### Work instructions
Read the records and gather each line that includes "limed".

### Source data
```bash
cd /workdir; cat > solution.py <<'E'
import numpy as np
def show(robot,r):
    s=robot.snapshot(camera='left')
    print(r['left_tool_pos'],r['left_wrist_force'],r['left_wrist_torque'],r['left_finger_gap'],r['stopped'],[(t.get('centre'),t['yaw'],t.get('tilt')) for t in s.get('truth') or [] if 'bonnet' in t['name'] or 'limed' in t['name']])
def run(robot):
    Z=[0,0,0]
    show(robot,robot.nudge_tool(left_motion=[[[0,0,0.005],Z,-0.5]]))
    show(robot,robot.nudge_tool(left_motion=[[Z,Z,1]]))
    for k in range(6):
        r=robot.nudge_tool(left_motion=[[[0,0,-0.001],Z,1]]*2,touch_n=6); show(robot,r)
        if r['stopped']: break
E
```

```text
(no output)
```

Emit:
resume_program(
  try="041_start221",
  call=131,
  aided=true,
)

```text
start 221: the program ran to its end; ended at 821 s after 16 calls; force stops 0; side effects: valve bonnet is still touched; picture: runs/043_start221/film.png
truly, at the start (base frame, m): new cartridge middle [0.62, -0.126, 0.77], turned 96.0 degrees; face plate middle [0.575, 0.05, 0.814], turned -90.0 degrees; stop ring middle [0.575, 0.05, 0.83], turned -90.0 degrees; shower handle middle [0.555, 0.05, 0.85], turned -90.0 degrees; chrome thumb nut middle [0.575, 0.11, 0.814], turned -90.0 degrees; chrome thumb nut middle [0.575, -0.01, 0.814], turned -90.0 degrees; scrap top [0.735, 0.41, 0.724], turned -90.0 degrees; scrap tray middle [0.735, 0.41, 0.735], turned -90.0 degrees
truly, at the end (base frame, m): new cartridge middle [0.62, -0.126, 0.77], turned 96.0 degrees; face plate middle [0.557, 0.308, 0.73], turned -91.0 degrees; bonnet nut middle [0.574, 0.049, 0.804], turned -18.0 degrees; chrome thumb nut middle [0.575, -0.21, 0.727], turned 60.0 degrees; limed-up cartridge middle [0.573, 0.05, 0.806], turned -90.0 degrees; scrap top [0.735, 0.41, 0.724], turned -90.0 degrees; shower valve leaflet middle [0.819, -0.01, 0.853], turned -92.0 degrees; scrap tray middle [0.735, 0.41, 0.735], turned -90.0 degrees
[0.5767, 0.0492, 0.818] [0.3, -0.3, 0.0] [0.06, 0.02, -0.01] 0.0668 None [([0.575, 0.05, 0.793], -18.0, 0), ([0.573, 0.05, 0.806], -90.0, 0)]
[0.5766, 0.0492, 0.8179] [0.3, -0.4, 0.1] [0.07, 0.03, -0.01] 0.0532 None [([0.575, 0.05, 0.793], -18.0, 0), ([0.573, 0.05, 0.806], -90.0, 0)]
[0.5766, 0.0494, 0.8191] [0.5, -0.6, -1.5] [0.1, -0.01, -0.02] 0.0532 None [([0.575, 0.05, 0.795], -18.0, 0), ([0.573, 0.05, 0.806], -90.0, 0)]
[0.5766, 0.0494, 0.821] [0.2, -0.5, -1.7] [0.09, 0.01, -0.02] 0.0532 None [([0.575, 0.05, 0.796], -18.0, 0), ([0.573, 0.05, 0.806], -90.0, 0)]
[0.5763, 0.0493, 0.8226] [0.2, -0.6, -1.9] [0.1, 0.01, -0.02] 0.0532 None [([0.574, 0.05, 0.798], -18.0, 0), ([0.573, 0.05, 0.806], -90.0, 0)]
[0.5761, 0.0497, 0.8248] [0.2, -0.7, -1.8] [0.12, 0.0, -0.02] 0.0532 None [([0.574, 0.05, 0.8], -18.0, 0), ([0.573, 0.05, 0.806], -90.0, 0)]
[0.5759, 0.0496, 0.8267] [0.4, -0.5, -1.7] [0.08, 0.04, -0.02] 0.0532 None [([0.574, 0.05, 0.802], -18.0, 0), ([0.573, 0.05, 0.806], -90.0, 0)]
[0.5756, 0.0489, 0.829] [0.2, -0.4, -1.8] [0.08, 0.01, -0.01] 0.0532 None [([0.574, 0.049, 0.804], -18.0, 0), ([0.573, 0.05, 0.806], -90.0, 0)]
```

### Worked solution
    print(r['left_tool_pos'],r['left_wrist_force'],r['left_wrist_torque'],r['left_finger_gap'],r['stopped'],[(t.get('centre'),t['yaw'],t.get('tilt')) for t in s.get('truth') or [] if 'bonnet' in t['name'] or 'limed' in t['name']])
truly, at the end (base frame, m): new cartridge middle [0.62, -0.126, 0.77], turned 96.0 degrees; face plate middle [0.557, 0.308, 0.73], turned -91.0 degrees; bonnet nut middle [0.574, 0.049, 0.804], turned -18.0 degrees; chrome thumb nut middle [0.575, -0.21, 0.727], turned 60.0 degrees; limed-up cartridge middle [0.573, 0.05, 0.806], turned -90.0 degrees; scrap top [0.735, 0.41, 0.724], turned -90.0 degrees; shower valve leaflet middle [0.819, -0.01, 0.853], turned -92.0 degrees; scrap tray middle [0.735, 0.41, 0.735], turned -90.0 degrees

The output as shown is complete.